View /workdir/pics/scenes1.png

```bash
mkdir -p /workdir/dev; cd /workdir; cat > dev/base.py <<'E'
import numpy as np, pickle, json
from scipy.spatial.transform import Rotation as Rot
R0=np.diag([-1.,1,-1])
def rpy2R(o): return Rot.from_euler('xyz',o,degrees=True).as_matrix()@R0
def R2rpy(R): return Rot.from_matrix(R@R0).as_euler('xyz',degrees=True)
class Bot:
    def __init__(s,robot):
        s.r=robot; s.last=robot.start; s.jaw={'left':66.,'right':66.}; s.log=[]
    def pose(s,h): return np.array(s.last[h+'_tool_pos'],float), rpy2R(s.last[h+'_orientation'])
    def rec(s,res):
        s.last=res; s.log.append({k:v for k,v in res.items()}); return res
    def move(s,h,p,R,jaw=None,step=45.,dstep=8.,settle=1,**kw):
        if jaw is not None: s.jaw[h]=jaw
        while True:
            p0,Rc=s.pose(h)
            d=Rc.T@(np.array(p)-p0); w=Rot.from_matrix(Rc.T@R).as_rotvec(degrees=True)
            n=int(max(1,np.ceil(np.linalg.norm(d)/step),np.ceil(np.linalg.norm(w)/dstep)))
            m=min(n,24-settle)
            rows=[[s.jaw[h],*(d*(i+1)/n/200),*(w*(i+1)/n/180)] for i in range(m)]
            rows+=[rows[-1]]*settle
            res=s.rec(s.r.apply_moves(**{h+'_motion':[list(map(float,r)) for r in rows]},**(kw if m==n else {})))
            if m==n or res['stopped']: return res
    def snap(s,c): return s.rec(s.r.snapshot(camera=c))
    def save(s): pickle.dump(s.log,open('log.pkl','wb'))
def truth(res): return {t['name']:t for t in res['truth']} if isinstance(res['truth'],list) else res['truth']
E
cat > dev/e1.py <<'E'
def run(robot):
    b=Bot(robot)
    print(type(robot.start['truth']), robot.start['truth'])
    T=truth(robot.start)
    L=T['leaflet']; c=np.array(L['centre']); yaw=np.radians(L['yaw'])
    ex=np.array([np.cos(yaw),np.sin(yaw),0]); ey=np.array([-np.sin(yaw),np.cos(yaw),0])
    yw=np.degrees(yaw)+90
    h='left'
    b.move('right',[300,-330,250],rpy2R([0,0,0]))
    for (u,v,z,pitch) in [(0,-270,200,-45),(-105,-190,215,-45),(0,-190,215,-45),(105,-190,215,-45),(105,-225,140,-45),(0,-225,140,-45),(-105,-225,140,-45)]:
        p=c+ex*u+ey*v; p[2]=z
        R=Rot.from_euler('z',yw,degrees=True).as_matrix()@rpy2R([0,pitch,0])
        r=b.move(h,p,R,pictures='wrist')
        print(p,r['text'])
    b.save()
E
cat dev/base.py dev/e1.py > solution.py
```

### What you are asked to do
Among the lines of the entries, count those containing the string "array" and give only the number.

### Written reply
4